There’s a thread on the dpreview.com discussion forum — if you’re looking for a fight, there’s always a good bone to be picked there — regarding Japanese tourists and their photographic habits. Suffice it to say that the original poster has responded only once to the hand grenade he threw, and the original post started off with a phrase to the effect of “I don’t consider myself racist but …” and you can get the gist from that. There’s no surer way to ensure that the next words coming out will be offensive in some way; it’s the grown-up equivalent of saying “it’s just a joke.”
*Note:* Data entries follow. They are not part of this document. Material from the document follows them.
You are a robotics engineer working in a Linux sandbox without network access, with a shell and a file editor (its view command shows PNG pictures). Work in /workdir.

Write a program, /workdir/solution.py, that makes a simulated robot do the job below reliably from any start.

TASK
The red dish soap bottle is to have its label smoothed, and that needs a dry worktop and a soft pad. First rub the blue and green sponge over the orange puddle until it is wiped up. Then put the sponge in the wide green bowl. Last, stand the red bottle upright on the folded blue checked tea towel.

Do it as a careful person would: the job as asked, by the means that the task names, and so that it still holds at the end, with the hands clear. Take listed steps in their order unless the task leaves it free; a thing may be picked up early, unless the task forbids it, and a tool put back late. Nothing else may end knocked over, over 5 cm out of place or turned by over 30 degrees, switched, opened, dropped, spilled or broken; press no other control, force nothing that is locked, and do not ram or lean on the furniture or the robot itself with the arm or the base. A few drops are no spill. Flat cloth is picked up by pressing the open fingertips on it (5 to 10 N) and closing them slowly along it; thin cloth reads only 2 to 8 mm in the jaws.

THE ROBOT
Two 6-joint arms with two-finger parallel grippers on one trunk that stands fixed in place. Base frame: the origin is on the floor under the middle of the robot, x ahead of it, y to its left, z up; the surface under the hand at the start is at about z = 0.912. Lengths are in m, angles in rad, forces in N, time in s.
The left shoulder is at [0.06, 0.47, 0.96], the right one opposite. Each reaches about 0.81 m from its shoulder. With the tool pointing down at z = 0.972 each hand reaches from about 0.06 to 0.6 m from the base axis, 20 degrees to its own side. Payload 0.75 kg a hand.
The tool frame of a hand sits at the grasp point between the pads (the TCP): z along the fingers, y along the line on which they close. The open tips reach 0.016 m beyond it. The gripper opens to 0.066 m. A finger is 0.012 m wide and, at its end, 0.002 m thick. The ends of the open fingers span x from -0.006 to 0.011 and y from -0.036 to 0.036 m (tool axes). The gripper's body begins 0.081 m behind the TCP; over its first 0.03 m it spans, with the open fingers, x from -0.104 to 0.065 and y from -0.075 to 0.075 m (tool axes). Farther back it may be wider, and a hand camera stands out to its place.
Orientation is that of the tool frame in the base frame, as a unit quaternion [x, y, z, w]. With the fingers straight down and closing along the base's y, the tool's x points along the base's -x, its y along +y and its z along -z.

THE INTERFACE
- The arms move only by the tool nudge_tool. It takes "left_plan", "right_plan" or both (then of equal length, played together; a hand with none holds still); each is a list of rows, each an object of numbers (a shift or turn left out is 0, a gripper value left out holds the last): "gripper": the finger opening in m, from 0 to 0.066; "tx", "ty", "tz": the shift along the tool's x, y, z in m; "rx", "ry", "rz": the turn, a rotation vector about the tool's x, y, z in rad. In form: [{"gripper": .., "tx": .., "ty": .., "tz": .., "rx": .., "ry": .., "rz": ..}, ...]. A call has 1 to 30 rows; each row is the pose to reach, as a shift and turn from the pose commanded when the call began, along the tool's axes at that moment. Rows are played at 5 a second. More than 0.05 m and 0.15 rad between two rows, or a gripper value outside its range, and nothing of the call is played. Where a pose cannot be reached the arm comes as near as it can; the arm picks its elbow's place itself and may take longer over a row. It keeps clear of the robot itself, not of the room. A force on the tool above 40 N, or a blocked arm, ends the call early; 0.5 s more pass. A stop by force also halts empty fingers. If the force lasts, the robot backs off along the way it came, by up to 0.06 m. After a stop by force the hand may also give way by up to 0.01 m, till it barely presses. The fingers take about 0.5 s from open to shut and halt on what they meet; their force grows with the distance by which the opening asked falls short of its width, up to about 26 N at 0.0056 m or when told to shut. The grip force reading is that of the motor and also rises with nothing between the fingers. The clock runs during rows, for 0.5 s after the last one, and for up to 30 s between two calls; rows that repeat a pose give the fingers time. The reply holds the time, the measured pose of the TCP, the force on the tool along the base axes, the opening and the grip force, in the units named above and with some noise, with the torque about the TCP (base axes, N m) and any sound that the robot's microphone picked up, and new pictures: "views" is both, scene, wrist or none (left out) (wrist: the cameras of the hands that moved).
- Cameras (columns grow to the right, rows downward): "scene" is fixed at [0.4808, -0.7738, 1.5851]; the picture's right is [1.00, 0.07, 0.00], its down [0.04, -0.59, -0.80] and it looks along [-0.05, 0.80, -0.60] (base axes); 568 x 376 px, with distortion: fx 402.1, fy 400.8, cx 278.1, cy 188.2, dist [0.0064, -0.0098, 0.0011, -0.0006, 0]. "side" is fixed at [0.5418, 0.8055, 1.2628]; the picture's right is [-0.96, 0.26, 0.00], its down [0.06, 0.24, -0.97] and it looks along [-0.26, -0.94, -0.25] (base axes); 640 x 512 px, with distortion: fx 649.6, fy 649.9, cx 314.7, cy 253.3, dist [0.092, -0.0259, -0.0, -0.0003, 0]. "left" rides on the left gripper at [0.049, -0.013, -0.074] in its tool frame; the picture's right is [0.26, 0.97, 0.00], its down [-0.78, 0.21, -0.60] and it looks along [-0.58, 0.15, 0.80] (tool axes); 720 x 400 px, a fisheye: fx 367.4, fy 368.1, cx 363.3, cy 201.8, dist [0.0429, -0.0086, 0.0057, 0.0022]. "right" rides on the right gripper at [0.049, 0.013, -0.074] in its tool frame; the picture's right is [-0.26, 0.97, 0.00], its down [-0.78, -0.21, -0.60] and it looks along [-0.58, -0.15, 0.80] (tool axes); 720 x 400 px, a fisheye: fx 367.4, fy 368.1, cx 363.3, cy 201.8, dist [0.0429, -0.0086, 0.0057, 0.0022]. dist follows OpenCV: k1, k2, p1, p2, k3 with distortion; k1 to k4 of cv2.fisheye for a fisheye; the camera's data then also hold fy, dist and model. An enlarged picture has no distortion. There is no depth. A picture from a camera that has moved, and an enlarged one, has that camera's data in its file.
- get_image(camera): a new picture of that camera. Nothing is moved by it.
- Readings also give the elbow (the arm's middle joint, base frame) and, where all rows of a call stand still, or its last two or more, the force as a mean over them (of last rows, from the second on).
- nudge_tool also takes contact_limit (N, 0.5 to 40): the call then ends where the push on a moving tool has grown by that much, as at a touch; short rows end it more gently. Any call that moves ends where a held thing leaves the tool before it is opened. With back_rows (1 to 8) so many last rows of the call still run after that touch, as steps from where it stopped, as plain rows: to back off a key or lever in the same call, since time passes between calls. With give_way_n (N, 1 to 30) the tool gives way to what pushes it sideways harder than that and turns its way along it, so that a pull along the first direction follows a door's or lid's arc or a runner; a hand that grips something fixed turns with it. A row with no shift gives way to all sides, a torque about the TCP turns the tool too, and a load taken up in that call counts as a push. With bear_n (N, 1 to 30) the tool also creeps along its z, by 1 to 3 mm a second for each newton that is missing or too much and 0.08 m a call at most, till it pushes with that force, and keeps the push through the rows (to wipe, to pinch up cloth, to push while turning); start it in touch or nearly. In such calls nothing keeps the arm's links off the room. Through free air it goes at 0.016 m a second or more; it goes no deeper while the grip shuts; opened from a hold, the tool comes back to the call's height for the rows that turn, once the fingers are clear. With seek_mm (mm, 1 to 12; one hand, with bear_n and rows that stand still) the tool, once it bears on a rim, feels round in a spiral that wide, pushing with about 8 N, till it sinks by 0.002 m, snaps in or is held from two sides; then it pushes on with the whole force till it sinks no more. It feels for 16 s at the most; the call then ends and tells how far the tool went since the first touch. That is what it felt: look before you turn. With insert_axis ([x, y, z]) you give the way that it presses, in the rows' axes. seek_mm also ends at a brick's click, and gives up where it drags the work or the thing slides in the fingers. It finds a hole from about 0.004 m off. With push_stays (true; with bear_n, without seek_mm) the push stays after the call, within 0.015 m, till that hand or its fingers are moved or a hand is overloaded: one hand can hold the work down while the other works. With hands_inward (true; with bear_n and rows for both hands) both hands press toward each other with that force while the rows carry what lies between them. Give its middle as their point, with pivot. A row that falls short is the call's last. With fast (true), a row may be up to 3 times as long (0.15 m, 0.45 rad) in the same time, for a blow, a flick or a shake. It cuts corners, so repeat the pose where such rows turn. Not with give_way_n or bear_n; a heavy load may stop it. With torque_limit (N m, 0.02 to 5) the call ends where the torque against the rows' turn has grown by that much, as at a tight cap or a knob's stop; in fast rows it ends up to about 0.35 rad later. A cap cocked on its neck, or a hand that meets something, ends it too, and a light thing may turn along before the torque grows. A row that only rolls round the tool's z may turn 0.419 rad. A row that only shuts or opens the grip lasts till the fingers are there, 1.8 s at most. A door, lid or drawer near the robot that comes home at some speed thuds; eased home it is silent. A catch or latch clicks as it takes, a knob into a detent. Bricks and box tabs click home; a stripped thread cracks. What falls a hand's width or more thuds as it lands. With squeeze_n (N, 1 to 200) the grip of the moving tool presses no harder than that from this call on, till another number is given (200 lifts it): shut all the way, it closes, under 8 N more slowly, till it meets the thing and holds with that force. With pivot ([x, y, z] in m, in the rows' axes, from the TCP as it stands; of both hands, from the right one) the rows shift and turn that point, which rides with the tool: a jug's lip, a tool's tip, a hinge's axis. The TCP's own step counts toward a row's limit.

While it’s easy to dismiss it as an isolated, ugly incident on an Internet discussion forum, it’s symptomatic of a deeper unease and willingness to generalize. Disagree with the viewpoint and you’re swatted with cries that it’s just the truth, you left-leaning politcally-correct liberal. It’s fascinating to watch the tortured logic at work, applying generalization to people because of the actions of a few has never been a cogent argument; the importance of individuality is somehow less valid when applying it to anyone else. It’s intellectually lazy to say that, say, all Swedes are great hockey players on the basis of a few (Foppa, Lidstrom, even Sundin) and yet we have no problems applying that to far more important issues. I know I’m guilty of it — have been, am, and probably will be, though I promise to try harder.

So you think it’s just a little thing, limited to a few people and then you learn things like, oh, the government has interned all the Japanese — 1942 — or, 2008-style, has started to keep dossiers on people of Arabic descent. It’s like something out of a bad novel: it’s only immoral, it’s only illegal if you get caught with your hand in the jar. Think of the benefits! We choose to abridge our freedoms and fail to realize everything we give up now is not guaranteed to come back. The justification — the reasons given for our trade will always be valid. World’s not safe enough. Can’t trust them. When do we realize that it-can’t-happen-here already has?